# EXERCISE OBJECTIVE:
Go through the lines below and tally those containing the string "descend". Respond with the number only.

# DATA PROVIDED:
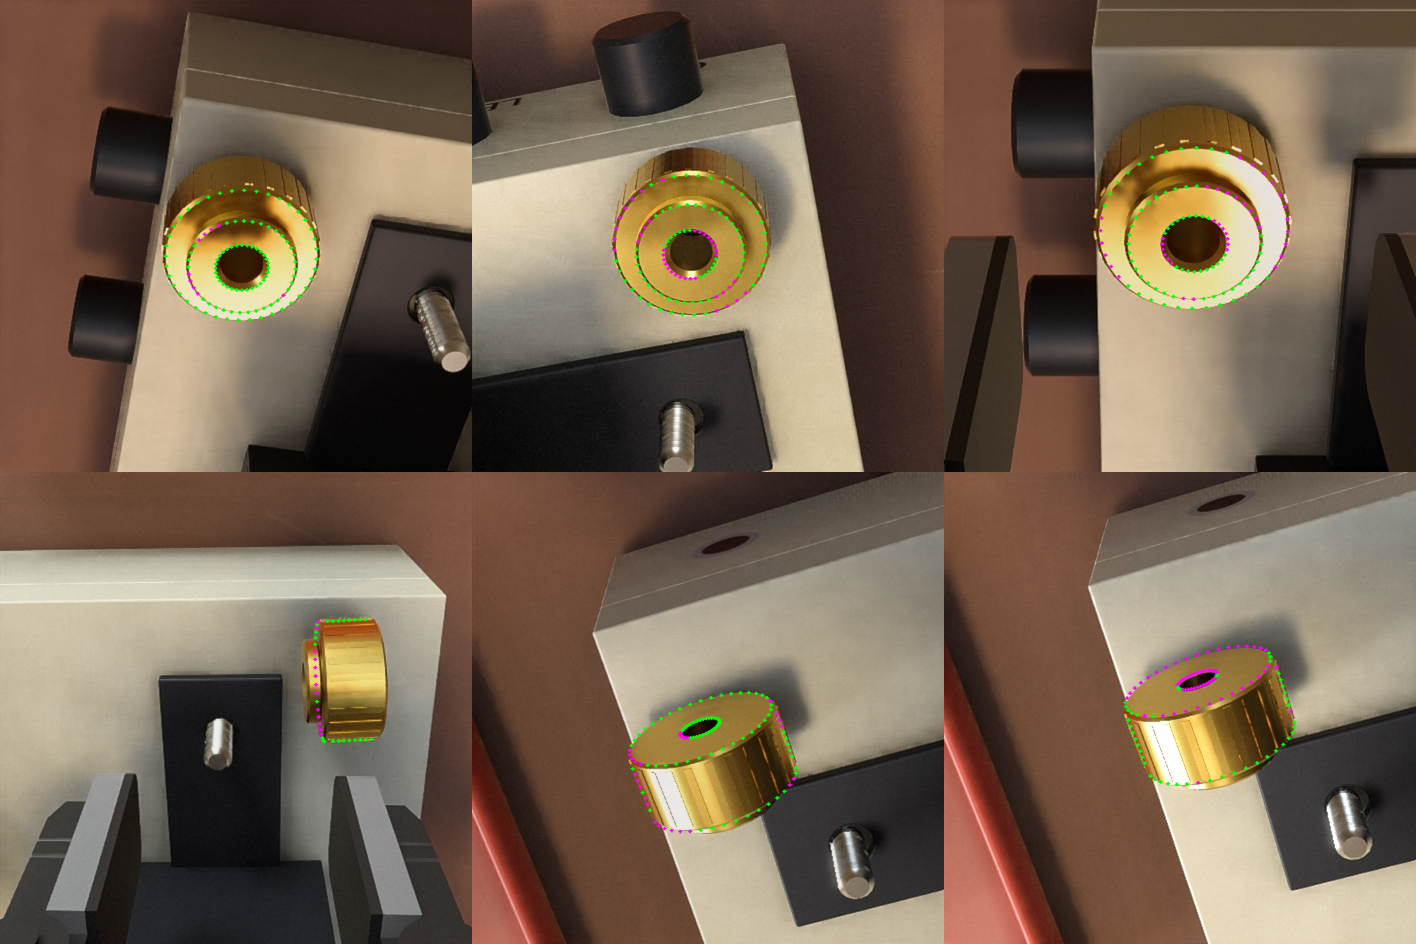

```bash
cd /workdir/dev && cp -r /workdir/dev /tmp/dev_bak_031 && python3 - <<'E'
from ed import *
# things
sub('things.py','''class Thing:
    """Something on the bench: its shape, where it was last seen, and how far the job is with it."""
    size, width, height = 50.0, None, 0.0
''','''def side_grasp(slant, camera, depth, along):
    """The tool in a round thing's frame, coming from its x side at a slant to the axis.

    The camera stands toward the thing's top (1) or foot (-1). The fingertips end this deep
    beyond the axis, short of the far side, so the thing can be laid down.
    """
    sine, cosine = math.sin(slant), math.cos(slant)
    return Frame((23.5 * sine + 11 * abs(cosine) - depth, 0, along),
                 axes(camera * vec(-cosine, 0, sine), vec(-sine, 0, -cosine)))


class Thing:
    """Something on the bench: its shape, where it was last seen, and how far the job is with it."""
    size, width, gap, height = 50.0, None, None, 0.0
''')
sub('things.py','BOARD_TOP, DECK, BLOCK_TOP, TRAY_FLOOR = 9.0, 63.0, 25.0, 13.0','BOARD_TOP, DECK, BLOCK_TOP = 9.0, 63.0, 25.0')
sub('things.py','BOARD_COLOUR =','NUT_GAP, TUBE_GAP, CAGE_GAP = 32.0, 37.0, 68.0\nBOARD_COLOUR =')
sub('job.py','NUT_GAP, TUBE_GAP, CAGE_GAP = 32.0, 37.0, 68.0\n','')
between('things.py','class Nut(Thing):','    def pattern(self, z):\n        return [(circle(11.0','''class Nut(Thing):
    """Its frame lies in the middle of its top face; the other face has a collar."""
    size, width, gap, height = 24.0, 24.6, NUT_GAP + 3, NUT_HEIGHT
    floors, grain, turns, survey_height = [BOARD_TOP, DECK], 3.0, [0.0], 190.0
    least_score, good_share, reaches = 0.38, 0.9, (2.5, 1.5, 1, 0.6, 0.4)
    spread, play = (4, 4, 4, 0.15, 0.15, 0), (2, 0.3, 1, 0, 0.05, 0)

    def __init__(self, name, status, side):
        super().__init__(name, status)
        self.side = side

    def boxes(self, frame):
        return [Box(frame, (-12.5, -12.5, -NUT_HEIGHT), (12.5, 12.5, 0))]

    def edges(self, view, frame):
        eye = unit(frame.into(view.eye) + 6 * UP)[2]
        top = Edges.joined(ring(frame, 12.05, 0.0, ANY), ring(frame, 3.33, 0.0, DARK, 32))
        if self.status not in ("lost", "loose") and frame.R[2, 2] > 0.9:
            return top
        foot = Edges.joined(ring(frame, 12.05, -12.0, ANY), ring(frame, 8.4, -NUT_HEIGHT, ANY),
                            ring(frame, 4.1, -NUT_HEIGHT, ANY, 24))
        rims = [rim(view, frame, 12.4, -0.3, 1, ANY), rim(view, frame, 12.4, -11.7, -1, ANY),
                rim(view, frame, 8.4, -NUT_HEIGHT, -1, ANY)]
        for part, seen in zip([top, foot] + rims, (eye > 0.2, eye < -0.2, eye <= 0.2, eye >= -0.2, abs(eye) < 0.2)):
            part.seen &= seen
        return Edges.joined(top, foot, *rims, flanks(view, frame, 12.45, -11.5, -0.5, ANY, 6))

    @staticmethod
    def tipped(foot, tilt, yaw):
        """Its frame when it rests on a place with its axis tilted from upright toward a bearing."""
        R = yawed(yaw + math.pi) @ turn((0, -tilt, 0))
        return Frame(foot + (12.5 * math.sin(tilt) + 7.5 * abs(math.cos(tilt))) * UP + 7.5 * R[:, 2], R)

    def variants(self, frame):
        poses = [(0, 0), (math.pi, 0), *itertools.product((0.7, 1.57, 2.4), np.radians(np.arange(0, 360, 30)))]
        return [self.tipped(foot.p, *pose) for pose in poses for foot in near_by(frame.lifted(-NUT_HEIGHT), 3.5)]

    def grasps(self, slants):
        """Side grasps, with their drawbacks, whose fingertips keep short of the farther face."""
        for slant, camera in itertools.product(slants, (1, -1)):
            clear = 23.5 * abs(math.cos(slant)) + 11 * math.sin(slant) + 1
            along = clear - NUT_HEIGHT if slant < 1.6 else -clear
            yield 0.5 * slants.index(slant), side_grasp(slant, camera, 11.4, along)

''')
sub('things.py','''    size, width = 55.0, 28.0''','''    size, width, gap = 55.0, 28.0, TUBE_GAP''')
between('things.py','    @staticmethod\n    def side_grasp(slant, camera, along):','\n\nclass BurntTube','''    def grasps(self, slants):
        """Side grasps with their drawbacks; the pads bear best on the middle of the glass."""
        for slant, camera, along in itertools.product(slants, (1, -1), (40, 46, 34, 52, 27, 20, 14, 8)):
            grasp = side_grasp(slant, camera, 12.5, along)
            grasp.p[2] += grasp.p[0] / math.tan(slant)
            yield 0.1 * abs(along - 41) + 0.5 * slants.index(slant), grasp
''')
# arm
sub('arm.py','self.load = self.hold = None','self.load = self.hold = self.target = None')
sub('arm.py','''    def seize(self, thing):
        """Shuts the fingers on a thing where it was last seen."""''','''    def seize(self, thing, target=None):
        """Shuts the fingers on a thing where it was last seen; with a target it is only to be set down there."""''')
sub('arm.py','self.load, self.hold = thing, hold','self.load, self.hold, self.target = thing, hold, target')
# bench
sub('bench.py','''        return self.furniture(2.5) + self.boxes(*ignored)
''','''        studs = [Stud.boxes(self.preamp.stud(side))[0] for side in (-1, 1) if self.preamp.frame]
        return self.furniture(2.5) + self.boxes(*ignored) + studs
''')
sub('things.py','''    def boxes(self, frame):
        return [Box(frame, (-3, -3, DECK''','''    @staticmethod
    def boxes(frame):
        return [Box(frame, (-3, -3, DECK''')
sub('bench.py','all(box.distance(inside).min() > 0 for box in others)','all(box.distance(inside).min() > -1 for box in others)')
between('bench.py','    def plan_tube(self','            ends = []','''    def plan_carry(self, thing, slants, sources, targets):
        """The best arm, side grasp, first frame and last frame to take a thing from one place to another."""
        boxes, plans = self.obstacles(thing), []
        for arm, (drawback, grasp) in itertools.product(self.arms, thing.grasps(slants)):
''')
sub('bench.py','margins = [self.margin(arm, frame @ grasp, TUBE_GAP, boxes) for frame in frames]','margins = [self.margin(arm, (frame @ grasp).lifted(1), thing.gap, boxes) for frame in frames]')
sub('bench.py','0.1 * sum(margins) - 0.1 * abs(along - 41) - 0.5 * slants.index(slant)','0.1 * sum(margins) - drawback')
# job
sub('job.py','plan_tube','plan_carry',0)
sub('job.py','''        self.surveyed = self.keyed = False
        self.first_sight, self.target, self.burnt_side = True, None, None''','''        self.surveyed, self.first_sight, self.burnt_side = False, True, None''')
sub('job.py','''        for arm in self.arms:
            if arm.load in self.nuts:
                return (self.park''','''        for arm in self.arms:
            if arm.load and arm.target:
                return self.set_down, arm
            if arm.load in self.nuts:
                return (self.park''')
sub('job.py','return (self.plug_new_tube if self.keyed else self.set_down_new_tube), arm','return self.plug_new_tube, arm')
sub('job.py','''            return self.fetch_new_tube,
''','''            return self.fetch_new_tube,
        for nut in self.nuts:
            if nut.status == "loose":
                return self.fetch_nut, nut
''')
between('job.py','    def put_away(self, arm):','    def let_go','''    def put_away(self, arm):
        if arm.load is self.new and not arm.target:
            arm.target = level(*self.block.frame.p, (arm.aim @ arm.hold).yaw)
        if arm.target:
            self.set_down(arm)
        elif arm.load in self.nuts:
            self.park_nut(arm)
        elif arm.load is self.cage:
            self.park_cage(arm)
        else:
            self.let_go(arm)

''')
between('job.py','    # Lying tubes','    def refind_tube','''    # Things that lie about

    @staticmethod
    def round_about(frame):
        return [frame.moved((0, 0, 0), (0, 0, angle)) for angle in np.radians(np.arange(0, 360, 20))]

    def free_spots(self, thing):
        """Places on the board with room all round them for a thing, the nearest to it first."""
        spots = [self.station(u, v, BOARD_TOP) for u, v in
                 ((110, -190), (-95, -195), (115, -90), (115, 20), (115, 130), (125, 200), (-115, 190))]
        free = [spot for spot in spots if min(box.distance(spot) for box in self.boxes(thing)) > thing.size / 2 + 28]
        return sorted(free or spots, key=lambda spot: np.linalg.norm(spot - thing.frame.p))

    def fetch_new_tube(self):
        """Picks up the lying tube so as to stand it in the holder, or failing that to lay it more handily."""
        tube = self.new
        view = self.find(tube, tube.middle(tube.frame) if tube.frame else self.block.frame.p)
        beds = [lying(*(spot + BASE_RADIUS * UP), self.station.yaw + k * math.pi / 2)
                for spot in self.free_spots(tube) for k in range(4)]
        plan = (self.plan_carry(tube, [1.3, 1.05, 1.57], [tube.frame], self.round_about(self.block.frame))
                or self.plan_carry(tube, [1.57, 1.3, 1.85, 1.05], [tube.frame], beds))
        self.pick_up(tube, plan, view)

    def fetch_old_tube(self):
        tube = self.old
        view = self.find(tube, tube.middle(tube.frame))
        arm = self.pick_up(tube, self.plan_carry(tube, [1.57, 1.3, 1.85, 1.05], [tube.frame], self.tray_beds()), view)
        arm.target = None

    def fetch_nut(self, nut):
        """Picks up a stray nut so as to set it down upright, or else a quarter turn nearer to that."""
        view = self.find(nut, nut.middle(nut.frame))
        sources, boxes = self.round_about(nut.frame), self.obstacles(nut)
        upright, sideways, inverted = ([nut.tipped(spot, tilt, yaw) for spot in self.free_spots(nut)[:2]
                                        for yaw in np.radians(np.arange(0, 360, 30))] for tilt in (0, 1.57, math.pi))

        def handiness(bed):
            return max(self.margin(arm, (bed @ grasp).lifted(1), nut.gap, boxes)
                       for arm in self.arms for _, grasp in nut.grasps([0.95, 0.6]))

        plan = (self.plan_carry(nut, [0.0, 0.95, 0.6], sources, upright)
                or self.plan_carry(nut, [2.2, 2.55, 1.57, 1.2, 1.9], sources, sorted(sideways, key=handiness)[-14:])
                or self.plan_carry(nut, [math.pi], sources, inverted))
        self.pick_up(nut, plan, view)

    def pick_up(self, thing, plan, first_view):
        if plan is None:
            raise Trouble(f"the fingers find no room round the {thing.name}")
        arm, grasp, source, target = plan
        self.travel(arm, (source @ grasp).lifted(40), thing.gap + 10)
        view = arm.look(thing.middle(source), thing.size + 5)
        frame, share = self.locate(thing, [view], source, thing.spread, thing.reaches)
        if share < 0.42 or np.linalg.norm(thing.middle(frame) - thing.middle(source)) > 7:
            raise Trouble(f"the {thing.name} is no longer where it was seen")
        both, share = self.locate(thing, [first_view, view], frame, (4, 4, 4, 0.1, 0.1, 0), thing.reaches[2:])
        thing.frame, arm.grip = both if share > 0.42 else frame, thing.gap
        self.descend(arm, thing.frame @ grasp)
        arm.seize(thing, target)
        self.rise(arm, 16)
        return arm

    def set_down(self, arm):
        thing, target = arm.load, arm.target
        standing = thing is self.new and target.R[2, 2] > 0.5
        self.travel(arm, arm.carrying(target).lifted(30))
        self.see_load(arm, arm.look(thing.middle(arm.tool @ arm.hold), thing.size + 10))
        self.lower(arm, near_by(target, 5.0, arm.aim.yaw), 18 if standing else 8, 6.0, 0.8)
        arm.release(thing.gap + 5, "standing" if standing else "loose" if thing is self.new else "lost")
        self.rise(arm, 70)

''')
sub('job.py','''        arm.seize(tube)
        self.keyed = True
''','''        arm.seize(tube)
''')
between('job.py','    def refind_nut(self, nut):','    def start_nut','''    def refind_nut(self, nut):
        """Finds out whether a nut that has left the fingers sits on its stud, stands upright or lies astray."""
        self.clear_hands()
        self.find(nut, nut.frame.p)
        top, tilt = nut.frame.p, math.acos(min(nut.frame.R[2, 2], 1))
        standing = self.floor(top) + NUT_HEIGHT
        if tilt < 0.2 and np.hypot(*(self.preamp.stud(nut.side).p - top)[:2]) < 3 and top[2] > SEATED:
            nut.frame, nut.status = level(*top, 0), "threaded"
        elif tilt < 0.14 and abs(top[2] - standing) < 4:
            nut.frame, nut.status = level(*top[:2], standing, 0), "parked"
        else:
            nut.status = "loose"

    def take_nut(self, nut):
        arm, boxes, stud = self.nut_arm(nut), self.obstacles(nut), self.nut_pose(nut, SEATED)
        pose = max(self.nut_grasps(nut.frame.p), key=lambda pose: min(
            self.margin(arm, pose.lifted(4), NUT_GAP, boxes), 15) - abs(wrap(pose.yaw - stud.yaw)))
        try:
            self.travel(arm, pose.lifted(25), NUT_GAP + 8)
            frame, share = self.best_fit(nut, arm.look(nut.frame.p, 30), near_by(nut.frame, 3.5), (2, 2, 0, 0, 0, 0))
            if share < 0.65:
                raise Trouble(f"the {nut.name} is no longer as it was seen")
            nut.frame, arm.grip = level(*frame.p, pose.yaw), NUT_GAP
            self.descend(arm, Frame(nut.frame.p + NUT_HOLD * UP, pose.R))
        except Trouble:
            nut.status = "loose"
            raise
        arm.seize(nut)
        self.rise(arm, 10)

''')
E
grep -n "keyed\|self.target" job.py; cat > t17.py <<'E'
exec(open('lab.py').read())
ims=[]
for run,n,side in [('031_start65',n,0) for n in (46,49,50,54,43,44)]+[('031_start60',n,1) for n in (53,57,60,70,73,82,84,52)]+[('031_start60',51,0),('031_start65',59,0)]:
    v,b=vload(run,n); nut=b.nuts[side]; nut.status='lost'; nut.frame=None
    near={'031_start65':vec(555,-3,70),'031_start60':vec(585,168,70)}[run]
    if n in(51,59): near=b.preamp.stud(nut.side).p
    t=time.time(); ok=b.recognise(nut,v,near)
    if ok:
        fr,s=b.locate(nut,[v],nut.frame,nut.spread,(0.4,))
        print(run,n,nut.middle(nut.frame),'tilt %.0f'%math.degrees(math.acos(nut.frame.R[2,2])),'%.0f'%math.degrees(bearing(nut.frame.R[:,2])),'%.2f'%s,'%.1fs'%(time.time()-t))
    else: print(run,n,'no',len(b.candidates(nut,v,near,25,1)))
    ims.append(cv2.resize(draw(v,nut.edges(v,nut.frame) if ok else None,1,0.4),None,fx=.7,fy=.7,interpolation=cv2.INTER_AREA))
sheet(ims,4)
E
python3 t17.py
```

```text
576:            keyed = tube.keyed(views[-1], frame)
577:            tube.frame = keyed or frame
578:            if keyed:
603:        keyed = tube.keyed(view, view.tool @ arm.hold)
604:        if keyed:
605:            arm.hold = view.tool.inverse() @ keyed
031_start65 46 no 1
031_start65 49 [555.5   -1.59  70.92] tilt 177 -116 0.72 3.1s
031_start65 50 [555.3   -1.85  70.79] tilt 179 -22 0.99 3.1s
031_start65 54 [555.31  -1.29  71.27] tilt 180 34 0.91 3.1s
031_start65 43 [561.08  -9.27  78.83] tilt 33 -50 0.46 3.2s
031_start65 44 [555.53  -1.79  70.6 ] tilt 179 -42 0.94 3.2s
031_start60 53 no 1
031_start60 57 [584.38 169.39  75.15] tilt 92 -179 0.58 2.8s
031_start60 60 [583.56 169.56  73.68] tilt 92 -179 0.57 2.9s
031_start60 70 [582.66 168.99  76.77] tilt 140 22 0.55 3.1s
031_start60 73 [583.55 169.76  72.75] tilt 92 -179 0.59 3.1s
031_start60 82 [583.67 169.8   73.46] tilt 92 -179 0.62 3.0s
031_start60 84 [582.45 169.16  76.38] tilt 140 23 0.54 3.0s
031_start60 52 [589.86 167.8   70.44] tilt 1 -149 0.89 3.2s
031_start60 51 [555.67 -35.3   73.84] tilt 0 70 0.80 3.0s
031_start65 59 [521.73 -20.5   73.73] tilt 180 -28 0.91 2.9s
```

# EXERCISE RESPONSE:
2